Семён сперва промолчал, а потом всё рассказал, потому что не нашёл сил хранить это в себе. Маргарита же после откровений зятя, не могла понять, как с ним говорить, и зачем дочь всё рассказала: бабьей хитрости-то, что ли, нет совсем?! А от её глупости у них теперь всё по-серьёзному закрутится. И Семён хорош ‒ сразу в деревню собрался, птичек, что ли, давно не слышал?! Впрочем, у неё своих волнений хватало, и Маргарита оставила Семёна и на время забыла о молодых. Почему-то казалось: вот побесятся-побесятся и обломаются ‒ не они первые, не они последние.
На следующий день, собираясь к мужу, Маргарита вызвала такси, и пока шла до машины, чувствовала, как дрожат ноги. Никогда она не представляла, что попадёт в такую ситуацию. «Что случилось? Почему всё вдруг и резко изменилось? Муж в психиатрической, дочь загуляла, зять раненым вернулся? Зачем так резко поменялись люди? Или, может, они всегда такими были?! А теперь накрыли испытания, и все сразу раскрылись?!» Много было вопросов, и все они угнетали и создавали в душе растерянность ‒ жизнь рушилась на глазах.
Маргарита вернулась в полдень, но Семён обедать не собирался, о чём сразу сказал, указав на рюкзак в прихожей:
‒ Мы с Виолкой перекусили, так что она не голодная, а мне пора к родителям.

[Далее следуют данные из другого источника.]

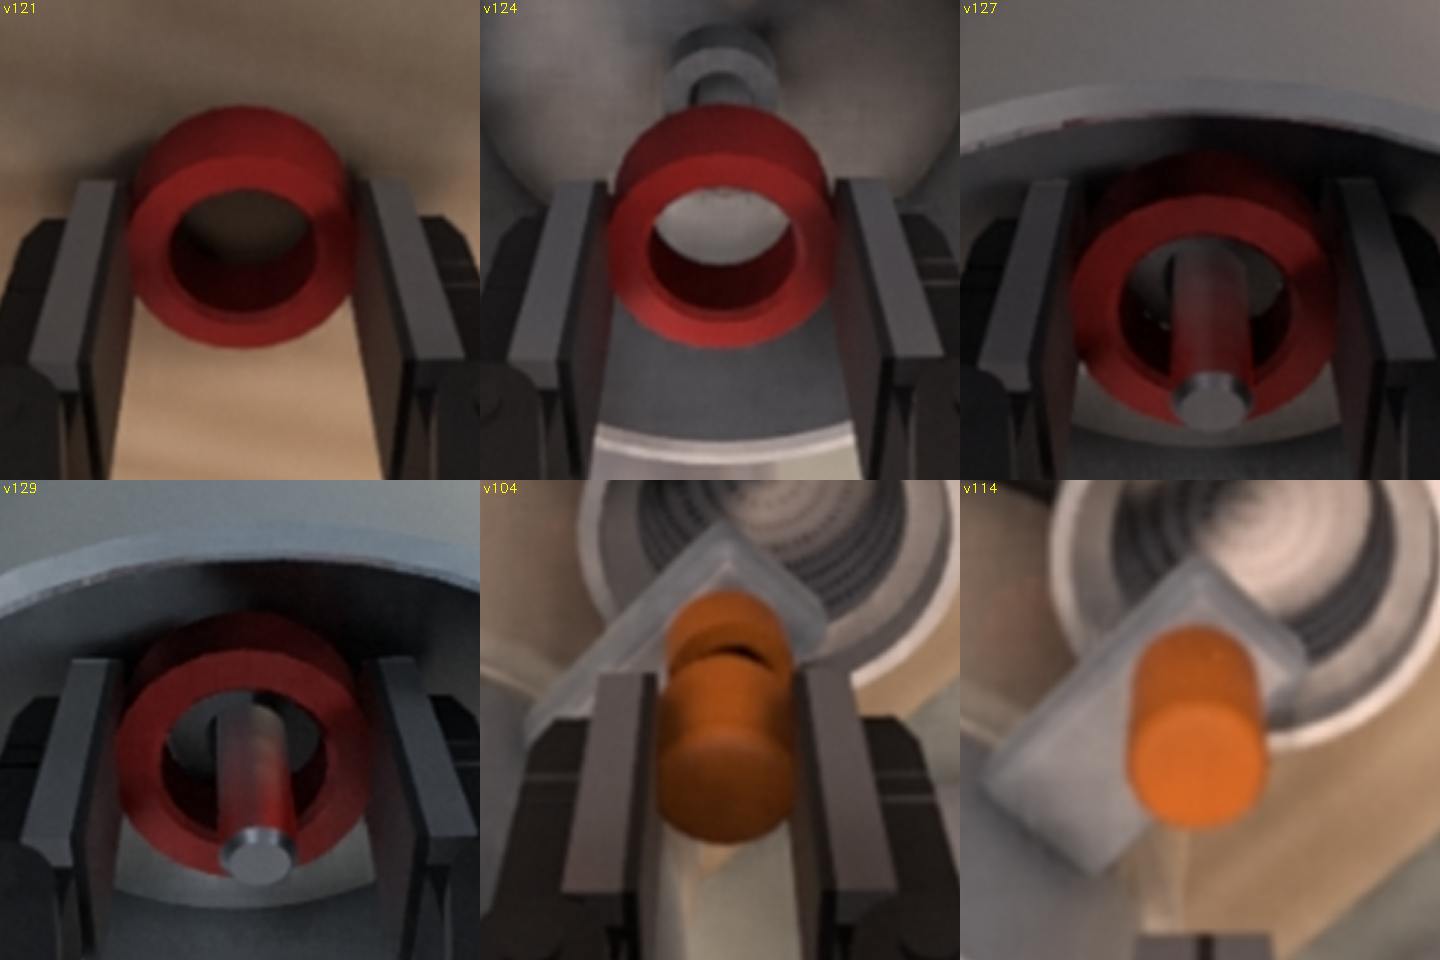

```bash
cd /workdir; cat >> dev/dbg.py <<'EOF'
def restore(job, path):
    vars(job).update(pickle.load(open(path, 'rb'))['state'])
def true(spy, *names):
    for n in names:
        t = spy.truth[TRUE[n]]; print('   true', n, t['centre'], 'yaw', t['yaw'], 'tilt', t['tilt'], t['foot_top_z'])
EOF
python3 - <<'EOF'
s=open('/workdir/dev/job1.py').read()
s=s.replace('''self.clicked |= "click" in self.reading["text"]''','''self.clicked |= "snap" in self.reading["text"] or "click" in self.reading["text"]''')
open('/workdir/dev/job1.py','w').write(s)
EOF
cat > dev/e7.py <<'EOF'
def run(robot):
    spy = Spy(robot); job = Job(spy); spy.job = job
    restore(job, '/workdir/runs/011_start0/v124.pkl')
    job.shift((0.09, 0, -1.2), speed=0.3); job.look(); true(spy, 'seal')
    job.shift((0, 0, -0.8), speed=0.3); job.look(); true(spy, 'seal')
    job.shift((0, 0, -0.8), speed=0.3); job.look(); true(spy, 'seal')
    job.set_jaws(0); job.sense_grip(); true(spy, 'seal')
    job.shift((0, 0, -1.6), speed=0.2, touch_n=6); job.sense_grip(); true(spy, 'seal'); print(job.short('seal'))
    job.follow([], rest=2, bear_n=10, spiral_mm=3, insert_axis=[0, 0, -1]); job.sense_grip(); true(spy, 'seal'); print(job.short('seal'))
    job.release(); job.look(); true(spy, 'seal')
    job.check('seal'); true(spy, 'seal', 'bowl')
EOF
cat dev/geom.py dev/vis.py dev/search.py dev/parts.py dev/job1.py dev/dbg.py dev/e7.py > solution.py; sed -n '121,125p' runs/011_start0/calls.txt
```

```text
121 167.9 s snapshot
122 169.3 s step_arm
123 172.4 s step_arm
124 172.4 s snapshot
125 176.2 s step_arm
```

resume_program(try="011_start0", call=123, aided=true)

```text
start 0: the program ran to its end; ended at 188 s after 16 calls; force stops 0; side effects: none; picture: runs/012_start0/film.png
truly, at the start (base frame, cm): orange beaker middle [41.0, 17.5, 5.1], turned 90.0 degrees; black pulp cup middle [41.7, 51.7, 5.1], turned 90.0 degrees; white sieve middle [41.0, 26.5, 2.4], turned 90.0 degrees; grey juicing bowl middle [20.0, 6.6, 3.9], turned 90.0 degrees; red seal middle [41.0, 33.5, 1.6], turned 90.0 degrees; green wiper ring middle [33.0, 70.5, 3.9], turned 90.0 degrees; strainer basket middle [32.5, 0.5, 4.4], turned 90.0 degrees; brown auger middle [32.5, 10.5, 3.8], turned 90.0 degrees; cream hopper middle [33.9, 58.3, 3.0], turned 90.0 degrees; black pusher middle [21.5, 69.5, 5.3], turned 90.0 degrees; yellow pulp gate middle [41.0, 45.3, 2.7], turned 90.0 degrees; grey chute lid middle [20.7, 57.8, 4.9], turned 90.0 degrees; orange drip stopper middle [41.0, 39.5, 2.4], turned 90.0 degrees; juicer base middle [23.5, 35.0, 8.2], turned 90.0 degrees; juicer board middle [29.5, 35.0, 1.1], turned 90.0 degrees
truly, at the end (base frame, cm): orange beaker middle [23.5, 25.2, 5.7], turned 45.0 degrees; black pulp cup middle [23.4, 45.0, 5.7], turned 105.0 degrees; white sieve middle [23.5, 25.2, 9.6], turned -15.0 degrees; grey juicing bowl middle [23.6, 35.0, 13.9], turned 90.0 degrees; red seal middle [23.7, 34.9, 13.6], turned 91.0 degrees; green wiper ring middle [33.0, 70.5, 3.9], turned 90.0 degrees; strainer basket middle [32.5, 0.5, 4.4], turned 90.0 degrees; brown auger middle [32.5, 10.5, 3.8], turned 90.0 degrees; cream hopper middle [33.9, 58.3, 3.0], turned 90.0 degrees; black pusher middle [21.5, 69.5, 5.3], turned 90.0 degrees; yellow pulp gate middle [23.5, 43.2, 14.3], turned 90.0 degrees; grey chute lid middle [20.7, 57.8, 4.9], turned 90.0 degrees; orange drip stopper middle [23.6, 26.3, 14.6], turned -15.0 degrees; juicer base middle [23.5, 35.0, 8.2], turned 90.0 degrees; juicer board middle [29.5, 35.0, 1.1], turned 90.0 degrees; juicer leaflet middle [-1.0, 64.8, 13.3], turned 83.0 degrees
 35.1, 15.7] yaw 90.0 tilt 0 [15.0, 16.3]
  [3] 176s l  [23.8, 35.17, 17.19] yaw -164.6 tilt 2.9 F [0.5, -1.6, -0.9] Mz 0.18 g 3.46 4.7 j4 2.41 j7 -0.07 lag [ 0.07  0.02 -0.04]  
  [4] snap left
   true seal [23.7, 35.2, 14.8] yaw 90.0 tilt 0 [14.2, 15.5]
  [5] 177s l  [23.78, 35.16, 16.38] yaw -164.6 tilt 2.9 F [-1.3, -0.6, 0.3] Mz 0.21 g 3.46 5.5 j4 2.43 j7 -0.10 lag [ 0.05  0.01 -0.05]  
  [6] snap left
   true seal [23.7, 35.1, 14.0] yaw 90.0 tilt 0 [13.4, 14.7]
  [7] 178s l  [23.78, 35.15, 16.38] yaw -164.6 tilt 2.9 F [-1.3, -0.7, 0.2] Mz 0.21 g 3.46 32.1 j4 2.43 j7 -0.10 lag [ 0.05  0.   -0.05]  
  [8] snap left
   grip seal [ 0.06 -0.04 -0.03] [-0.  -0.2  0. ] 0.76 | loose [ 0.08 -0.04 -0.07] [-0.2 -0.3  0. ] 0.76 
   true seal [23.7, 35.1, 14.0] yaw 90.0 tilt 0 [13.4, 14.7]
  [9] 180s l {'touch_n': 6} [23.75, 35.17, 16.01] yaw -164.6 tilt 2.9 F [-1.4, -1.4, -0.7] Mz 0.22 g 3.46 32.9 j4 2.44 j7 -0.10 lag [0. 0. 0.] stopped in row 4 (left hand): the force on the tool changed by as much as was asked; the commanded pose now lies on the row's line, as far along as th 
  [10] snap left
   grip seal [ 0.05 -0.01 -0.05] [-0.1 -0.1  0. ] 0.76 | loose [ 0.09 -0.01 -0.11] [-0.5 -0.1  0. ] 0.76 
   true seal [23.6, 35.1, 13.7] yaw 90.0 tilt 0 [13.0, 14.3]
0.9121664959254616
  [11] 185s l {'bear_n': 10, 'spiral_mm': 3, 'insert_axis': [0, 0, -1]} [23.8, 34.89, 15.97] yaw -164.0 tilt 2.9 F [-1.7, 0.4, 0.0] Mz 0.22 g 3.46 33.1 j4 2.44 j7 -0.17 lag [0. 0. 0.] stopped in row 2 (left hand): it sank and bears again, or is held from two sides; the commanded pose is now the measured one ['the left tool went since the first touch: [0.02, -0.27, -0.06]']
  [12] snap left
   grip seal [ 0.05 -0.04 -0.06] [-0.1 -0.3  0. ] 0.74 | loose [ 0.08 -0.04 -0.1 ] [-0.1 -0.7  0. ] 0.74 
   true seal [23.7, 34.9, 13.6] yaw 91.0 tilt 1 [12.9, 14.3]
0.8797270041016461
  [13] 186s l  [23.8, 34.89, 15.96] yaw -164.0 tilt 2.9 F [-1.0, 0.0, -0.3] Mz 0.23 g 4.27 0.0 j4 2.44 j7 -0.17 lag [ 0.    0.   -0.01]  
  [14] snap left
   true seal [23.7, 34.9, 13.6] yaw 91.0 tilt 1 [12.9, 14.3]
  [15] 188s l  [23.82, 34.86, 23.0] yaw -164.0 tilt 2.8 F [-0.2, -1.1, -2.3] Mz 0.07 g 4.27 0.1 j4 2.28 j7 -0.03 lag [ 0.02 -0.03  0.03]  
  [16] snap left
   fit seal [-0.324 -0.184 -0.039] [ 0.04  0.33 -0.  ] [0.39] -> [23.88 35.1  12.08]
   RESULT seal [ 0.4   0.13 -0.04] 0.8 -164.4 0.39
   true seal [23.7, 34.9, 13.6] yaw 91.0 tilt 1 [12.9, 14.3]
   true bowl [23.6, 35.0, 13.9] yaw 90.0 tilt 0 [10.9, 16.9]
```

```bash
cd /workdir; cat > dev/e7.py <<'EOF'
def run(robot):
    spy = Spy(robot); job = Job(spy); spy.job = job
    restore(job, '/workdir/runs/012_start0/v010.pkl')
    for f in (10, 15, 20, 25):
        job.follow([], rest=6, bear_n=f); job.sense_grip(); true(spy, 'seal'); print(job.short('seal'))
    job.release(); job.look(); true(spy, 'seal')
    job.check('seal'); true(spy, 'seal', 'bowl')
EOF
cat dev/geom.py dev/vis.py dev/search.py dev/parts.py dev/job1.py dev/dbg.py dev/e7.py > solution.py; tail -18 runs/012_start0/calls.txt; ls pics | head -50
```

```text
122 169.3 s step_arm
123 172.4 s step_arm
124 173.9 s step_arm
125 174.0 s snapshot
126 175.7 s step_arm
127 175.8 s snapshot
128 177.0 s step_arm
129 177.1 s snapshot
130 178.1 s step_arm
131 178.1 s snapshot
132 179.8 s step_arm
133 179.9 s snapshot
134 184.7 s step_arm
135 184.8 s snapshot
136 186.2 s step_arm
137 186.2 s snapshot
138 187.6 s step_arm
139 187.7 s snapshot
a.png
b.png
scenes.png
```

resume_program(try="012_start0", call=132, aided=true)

‒ Завтра бы утром и поехал!
‒ Сегодня вполне успею, езды-то на электричке два часа. Так что как раз к ужину попаду, обрадую предков.
‒ А на машине-то чего не едешь… Полтора месяца ждала в гараже?!
‒ Всё, отъездился… Ключи от машины, доверенность и техпаспорт на тумбочке…
‒ Семён, чего дуришь-то?! Ксюшка виновата, но она же повинилась, а повинную голову меч не сечёт!
‒ Сечёт, ещё как сечёт… Мне такая жена не нужна, да и все вы – тоже! Надоели!
И Маргарита отмахнулась:
‒ Езжай, герой ты наш, другого от тебя и ожидать не приходится…
Зять ушёл, а Маргарита прошла в спальню, легла на кровать и долго лежала, прижимая к себе плачущую внучку, хотела, но не могла собрать мысли в пучок.